The new driver went like the wind, and by midday they were in Van, on the eastern shore of the lake. Van was a small town, with brick buildings in the center and mud-hut suburbs. Ilsman directed the driver to the home of a cousin of Mr. Fish.

They paid their driver and went in. Ilsman got into a long discussion with Mr. Fish's cousin. Boulware sat in the living room, listening but not understanding, impatient to get moving. After an hour he said to Charlie: 'Listen, let's just get another cab. We don't need the cousin.'

'It's a very bad place between here and the border,' Charlie said. 'We're foreigners, we need protection.'

Boulware forced himself to be patient.

At last Ilsman shook hands with Mr. Fish's cousin and Charlie said: 'His sons will take us to the border.'

There were two sons and two cars.

They drove up into the mountains. Boulware saw no sign of the dangerous bandits against whom he was being protected : just snow-covered fields, scrawny goats, and a few ragged people living in hovels.

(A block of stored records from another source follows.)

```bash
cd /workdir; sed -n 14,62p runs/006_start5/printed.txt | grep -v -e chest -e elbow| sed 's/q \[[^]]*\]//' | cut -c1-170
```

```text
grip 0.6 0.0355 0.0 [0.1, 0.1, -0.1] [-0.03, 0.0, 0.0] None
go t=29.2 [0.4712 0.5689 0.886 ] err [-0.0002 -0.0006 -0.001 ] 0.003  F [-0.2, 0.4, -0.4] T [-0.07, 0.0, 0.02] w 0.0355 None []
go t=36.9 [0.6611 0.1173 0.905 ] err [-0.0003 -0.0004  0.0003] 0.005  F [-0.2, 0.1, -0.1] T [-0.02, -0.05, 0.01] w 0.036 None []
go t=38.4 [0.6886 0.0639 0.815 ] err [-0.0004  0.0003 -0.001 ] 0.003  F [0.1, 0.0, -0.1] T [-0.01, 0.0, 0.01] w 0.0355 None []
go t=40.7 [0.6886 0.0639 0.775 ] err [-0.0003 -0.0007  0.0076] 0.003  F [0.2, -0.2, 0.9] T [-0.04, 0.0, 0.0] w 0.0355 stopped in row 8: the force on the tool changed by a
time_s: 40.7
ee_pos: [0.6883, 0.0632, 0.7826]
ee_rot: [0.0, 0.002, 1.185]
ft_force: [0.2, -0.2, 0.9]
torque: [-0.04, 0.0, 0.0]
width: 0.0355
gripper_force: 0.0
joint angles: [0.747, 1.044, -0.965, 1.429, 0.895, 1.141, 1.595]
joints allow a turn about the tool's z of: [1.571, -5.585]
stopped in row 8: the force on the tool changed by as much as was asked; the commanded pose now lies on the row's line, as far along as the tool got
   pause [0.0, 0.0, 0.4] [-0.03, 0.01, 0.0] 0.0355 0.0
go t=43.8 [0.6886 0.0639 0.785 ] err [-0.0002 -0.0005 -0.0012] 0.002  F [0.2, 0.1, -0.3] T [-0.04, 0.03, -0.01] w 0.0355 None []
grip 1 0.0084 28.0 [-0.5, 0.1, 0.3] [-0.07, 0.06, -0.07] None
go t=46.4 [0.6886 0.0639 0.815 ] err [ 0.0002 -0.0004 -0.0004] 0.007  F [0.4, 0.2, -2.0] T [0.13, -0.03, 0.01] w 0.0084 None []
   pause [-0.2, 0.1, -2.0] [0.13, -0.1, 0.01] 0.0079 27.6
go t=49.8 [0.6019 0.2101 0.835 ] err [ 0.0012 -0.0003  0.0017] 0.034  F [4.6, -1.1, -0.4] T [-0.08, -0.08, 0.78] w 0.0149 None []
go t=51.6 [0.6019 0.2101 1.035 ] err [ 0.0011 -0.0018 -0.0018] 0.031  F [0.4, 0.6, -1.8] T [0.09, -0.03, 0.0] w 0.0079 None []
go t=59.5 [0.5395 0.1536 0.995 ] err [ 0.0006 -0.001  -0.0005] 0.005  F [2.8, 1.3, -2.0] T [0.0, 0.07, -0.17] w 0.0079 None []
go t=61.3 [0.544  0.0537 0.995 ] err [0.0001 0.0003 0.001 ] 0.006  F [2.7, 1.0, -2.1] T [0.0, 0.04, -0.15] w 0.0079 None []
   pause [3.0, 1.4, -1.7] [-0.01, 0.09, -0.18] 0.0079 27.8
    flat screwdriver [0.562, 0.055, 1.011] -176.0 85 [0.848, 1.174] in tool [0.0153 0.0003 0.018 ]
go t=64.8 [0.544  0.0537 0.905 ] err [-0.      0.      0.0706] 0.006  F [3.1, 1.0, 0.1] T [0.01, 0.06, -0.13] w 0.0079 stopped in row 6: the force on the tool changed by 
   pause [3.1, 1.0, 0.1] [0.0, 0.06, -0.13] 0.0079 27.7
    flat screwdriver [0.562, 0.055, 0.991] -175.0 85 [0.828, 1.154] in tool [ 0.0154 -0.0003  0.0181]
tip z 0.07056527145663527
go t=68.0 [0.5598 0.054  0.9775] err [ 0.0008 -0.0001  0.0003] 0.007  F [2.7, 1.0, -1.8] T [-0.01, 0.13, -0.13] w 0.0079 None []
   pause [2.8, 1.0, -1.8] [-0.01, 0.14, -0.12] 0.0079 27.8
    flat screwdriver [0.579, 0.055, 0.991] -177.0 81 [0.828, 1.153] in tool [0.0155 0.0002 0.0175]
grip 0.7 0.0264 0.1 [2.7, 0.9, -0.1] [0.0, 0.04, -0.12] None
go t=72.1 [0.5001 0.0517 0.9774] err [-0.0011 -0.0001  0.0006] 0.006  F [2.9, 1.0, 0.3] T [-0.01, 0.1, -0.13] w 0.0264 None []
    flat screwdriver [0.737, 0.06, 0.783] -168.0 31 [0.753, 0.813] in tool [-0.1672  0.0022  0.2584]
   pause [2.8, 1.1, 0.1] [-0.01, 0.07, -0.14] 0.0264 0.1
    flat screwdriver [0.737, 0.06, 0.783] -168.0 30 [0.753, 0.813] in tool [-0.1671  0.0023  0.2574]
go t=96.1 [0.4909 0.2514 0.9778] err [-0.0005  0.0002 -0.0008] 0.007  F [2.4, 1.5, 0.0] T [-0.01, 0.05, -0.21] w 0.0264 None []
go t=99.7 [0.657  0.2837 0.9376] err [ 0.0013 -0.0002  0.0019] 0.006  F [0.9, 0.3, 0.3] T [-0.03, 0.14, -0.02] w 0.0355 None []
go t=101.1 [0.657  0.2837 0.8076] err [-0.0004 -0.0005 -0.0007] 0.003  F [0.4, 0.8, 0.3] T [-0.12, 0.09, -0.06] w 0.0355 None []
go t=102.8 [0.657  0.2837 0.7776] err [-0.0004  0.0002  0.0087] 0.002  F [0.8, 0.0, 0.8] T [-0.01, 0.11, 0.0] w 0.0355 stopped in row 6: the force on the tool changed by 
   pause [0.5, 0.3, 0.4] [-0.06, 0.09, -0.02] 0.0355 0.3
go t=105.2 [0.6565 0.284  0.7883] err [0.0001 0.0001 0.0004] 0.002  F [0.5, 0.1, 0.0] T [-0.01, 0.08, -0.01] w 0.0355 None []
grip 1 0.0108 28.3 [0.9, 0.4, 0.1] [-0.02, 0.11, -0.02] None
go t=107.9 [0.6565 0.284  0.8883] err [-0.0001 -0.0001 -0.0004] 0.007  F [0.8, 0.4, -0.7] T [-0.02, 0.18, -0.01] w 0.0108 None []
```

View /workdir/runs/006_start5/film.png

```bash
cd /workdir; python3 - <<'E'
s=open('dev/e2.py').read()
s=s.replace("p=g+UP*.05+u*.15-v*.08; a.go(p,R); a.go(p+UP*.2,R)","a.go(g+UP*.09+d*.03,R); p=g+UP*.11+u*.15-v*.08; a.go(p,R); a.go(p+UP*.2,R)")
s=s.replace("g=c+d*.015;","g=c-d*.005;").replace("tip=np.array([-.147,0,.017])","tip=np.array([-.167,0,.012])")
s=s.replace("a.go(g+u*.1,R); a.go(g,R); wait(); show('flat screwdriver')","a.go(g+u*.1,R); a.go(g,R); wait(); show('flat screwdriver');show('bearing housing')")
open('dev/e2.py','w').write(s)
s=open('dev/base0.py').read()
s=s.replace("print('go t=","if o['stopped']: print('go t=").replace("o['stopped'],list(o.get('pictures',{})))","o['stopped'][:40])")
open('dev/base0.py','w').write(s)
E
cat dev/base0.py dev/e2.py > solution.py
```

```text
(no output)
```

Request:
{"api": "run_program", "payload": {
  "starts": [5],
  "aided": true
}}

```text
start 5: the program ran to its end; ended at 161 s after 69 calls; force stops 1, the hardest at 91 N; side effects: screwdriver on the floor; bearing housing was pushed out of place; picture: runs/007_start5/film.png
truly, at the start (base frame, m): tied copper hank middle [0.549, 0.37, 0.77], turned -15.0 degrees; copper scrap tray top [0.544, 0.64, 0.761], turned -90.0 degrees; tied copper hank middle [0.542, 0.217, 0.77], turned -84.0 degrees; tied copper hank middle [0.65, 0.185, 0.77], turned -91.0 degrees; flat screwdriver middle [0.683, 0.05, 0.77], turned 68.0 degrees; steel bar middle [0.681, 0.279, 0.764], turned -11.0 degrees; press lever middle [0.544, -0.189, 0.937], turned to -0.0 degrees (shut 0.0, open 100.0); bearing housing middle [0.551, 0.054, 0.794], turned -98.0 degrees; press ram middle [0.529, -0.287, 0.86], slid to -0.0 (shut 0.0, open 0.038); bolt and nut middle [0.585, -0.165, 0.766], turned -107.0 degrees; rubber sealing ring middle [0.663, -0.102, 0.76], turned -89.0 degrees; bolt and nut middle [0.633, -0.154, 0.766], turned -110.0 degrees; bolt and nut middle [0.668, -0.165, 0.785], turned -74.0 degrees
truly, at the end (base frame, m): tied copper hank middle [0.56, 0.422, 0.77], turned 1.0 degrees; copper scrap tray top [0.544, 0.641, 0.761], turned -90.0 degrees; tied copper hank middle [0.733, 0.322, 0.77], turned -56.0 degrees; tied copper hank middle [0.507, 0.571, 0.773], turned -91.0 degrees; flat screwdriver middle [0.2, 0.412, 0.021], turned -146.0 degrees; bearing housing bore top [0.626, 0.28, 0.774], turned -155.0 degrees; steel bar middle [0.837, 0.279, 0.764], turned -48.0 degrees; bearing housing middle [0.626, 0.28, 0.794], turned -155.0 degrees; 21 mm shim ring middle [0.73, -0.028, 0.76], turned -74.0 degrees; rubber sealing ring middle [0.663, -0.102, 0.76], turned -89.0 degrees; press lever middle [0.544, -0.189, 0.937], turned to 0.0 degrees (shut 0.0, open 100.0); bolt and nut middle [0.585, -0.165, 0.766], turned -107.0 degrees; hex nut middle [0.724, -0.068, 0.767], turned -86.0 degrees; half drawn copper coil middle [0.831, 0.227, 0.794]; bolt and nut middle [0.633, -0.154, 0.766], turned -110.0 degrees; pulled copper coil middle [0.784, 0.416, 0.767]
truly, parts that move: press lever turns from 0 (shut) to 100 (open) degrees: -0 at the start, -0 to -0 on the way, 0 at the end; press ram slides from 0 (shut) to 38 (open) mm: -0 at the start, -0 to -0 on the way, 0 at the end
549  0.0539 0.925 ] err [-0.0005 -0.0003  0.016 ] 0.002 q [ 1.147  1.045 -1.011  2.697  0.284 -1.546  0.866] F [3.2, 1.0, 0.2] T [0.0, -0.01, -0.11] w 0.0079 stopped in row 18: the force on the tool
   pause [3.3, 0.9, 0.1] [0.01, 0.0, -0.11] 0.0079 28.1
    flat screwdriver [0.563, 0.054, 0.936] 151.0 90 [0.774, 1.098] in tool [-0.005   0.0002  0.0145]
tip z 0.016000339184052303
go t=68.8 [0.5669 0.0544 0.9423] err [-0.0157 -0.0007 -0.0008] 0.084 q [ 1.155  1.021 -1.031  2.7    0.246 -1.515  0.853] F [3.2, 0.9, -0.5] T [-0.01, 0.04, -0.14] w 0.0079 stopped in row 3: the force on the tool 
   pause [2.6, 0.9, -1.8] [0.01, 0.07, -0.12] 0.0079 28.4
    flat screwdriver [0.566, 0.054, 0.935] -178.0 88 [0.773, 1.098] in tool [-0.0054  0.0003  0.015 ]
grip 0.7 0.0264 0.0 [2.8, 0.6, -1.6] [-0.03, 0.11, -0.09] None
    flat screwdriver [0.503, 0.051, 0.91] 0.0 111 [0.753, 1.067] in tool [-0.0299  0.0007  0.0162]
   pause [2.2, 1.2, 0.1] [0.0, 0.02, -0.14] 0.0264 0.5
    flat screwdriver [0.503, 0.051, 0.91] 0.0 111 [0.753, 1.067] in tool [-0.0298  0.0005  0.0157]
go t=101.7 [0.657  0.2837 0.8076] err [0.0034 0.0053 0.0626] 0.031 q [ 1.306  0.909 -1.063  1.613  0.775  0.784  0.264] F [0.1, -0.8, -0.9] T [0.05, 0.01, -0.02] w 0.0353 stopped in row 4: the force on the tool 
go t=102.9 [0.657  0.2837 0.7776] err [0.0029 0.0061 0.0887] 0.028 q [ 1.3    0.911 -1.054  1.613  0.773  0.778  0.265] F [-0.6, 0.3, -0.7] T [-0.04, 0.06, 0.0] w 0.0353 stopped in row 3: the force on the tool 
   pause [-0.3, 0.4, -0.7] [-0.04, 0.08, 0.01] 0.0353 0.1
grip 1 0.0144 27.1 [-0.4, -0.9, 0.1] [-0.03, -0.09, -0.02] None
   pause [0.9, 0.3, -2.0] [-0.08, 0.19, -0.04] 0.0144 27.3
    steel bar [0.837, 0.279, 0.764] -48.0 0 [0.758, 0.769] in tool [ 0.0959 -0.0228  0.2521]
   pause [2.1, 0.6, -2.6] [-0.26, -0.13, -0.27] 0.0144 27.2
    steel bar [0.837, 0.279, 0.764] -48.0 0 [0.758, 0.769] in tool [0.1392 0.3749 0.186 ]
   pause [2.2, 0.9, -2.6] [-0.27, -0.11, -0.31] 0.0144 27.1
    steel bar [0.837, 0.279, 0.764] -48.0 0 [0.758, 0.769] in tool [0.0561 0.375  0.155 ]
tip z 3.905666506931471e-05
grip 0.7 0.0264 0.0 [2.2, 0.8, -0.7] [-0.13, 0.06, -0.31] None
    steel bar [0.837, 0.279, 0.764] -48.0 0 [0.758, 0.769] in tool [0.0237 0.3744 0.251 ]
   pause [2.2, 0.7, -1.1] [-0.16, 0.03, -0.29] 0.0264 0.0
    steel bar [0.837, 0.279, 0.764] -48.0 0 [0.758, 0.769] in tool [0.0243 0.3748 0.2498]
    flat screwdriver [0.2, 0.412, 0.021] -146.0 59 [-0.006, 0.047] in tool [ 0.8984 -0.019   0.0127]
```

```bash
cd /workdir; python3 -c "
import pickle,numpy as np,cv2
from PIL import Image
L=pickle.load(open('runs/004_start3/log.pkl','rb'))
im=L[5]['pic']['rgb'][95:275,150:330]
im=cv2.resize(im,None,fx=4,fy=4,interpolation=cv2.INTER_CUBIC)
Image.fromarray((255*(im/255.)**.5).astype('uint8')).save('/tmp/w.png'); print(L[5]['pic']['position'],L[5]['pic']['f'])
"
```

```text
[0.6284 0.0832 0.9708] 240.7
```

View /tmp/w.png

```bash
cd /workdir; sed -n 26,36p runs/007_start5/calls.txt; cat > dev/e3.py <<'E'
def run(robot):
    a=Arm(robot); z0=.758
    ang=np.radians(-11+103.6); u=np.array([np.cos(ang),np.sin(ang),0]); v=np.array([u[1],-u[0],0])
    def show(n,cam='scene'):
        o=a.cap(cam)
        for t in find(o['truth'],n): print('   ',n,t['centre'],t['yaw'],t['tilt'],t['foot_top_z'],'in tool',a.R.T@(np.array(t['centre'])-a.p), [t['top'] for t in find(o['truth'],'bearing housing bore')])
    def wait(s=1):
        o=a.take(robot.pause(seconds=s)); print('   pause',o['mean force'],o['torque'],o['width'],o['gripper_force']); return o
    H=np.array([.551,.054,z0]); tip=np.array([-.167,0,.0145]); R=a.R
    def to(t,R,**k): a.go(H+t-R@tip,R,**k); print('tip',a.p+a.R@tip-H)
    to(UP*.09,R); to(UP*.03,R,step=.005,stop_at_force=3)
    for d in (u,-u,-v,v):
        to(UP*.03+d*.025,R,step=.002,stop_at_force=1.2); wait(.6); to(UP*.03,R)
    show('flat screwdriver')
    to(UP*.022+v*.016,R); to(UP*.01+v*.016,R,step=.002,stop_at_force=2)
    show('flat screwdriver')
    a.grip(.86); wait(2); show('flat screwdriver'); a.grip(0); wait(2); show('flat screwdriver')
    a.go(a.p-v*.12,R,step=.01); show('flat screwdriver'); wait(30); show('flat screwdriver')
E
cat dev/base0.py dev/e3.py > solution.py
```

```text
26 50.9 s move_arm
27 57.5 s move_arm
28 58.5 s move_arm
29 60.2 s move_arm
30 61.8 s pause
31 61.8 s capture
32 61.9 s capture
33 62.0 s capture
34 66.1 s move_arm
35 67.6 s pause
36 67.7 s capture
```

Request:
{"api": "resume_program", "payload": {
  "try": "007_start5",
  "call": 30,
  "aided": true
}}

They were stopped by the police in the village of Yuksekova, a few miles from the border, and ordered into the little whitewashed police station. Ilsman showed his credentials and they were quickly released. Boulware was impressed : maybe Ilsman really was with the Turkish equivalent of the CIA.

They reached the border at four o'clock on Thursday afternoon, having been on the road for twenty-four hours.

The border station was in the middle of nowhere. The guard post consisted of two wooden buildings. There was also a post office. Boulware wondered who the hell used it. Truck drivers, perhaps. Two hundred yards away, on the Iranian side, was a bigger cluster of buildings.

There was no sign of the Dirty Team.

Boulware felt angry. He had broken his neck to get here more or less on time: where the hell was Simons?

A guard came out of one of the huts and approached him, saying: 'Are you looking for the Americans?'

Boulware was surprised. The whole thing was supposed to be top secret. It looked like security had gone all to hell. 'Yes,' he said. 'I'm looking for the Americans.'

'There's a phone call for you.'

Boulware was even more surprised. 'No kidding!' The timing was phenomenal. Who the hell knew he was here?